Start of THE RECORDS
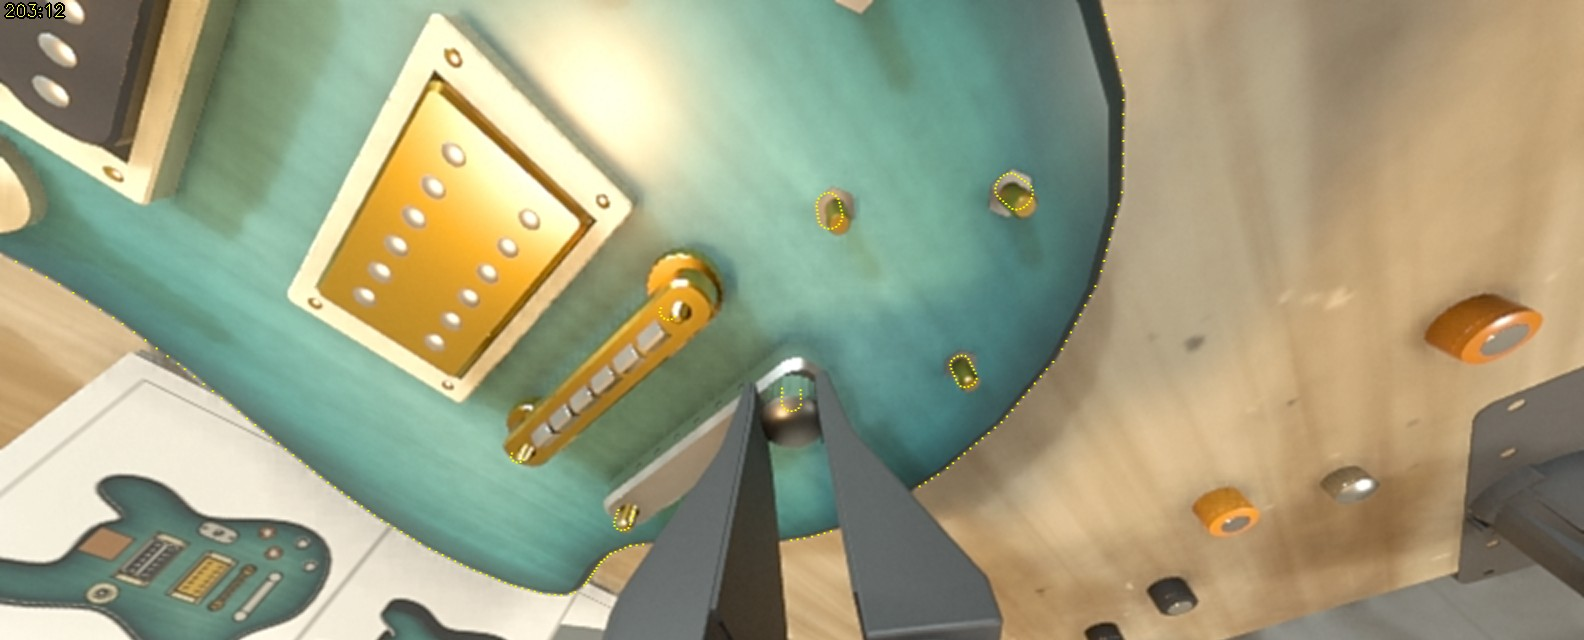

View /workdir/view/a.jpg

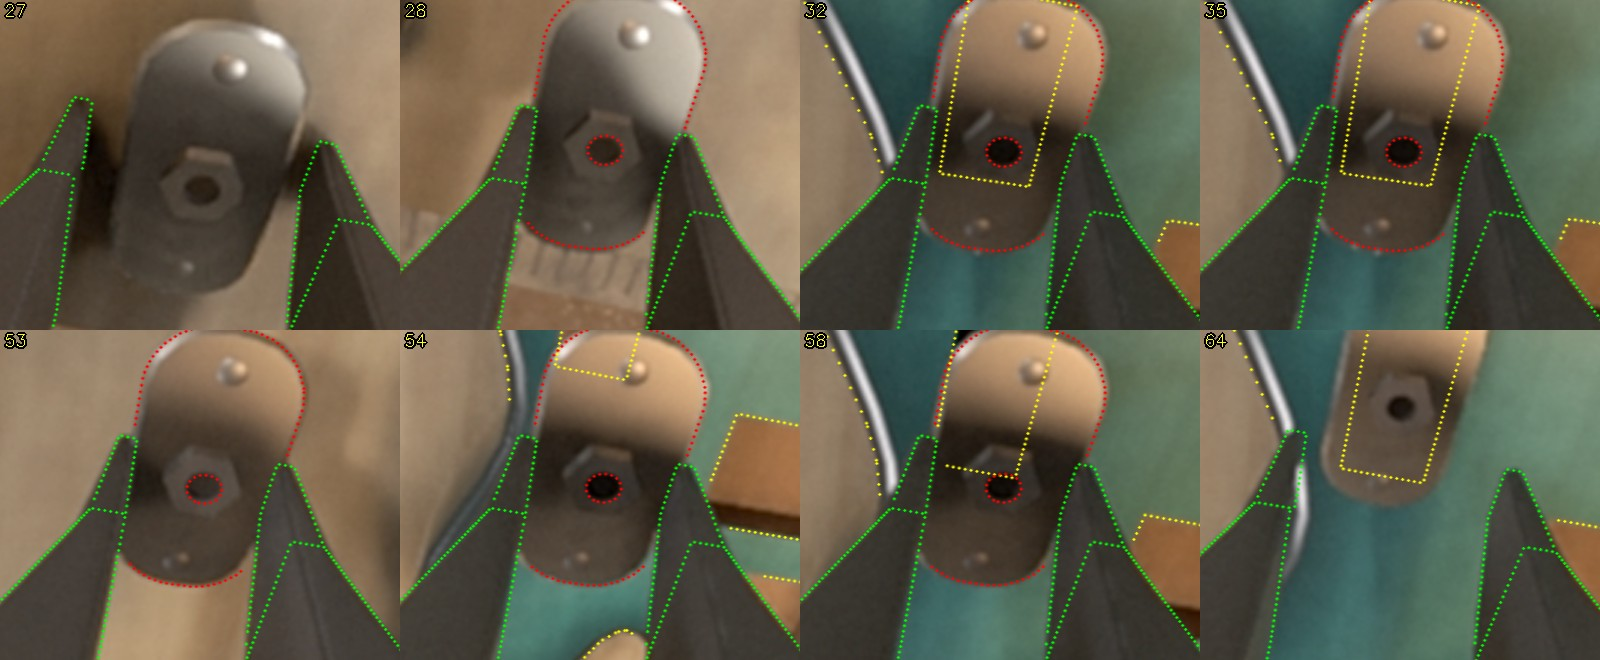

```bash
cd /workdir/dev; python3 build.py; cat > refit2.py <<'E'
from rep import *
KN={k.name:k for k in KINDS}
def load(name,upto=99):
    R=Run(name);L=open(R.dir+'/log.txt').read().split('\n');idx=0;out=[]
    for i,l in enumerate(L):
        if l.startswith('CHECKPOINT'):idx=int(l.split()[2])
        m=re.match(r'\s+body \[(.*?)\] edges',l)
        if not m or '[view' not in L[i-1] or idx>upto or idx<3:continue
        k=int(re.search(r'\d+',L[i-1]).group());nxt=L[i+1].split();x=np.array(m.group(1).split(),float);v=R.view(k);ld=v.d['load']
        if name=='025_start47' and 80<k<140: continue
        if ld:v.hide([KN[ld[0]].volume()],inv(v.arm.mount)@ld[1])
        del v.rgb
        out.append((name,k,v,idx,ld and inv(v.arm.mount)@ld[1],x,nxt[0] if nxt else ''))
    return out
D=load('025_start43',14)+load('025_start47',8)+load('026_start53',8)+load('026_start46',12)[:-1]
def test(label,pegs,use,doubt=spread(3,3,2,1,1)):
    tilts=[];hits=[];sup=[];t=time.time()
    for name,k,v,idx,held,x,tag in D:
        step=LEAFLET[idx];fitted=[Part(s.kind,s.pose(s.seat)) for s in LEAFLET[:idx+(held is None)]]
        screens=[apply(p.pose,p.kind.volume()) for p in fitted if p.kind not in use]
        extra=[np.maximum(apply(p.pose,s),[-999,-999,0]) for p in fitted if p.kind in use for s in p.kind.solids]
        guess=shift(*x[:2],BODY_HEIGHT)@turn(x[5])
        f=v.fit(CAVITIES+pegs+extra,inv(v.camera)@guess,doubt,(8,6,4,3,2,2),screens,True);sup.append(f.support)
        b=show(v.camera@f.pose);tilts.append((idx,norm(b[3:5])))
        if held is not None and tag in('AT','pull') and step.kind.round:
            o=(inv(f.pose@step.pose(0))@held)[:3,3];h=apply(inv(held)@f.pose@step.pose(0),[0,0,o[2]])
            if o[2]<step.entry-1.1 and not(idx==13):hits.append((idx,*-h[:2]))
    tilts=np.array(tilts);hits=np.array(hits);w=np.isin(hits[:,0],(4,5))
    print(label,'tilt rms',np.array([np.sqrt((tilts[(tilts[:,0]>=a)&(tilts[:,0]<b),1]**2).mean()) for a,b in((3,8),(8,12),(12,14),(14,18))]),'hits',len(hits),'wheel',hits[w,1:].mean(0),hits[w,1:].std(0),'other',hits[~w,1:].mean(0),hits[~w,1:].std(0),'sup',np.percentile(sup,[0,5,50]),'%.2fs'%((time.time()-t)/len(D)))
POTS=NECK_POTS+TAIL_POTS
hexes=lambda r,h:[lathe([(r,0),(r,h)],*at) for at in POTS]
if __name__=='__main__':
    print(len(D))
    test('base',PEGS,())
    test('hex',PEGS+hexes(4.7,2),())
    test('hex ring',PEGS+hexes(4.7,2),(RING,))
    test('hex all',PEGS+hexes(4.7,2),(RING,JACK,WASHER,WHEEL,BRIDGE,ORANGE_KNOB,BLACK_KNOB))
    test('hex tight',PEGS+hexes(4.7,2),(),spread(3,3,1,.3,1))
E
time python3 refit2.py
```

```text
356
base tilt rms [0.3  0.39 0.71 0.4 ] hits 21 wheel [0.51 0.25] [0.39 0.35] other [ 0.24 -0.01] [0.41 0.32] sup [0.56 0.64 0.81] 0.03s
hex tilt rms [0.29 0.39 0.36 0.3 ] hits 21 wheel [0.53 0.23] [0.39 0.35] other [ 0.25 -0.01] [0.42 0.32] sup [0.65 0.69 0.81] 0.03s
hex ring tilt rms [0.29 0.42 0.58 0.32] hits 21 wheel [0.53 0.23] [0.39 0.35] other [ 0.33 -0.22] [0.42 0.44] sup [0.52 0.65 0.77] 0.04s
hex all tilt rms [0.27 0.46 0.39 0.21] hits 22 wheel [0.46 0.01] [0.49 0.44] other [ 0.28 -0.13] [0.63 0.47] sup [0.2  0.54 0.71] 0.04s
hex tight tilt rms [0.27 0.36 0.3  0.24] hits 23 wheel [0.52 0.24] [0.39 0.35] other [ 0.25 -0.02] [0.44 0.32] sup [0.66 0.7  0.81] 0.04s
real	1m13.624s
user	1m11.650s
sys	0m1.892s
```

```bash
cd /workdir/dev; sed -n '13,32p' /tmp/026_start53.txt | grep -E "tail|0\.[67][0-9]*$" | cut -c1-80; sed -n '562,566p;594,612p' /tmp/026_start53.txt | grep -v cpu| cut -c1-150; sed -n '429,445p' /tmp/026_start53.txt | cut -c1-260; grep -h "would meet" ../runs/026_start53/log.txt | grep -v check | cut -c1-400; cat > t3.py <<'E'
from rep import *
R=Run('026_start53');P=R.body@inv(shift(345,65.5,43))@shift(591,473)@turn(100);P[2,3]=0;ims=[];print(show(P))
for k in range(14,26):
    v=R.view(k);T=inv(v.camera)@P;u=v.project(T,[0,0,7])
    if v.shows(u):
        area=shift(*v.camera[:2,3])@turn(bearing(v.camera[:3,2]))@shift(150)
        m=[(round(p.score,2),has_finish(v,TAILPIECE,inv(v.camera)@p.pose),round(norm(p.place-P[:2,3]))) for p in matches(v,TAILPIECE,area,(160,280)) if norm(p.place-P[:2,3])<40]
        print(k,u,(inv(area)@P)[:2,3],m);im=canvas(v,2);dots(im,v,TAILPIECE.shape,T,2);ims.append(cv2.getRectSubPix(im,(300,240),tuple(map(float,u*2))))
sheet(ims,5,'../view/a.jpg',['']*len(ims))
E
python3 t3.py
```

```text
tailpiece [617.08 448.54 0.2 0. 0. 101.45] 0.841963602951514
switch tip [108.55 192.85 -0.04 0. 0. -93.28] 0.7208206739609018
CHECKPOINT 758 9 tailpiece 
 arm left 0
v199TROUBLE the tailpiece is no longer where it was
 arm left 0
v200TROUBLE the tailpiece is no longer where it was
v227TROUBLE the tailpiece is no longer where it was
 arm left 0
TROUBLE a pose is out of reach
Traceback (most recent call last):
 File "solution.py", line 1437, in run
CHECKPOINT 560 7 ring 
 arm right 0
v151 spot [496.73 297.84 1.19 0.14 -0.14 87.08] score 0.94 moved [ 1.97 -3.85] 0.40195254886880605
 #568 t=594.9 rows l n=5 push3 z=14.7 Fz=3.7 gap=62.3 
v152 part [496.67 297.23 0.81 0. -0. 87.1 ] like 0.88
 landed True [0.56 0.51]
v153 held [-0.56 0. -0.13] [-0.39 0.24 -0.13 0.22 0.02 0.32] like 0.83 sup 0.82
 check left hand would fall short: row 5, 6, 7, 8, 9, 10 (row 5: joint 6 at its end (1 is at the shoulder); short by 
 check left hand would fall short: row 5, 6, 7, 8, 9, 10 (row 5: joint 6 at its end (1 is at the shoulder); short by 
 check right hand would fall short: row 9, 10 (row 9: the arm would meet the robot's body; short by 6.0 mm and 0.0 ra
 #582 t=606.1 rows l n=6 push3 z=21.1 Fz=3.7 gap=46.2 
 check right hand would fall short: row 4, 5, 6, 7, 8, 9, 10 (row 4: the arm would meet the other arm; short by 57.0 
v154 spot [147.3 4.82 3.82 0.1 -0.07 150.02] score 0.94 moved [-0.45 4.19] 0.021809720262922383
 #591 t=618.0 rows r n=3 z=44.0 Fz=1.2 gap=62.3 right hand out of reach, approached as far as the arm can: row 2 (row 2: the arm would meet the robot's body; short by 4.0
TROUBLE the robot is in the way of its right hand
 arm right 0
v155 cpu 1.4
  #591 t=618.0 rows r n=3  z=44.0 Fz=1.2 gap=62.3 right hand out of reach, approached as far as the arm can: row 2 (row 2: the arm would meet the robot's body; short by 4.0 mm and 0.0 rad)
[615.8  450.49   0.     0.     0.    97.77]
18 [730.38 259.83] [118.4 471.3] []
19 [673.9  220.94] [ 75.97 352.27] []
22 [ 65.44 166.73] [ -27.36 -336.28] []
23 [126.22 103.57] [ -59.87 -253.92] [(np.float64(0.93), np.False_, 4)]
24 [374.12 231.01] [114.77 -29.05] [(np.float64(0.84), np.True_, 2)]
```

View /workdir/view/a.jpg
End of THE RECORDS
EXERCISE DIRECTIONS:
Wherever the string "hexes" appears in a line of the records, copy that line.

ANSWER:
hexes=lambda r,h:[lathe([(r,0),(r,h)],*at) for at in POTS]
    test('hex',PEGS+hexes(4.7,2),())
    test('hex ring',PEGS+hexes(4.7,2),(RING,))
    test('hex all',PEGS+hexes(4.7,2),(RING,JACK,WASHER,WHEEL,BRIDGE,ORANGE_KNOB,BLACK_KNOB))
    test('hex tight',PEGS+hexes(4.7,2),(),spread(3,3,1,.3,1))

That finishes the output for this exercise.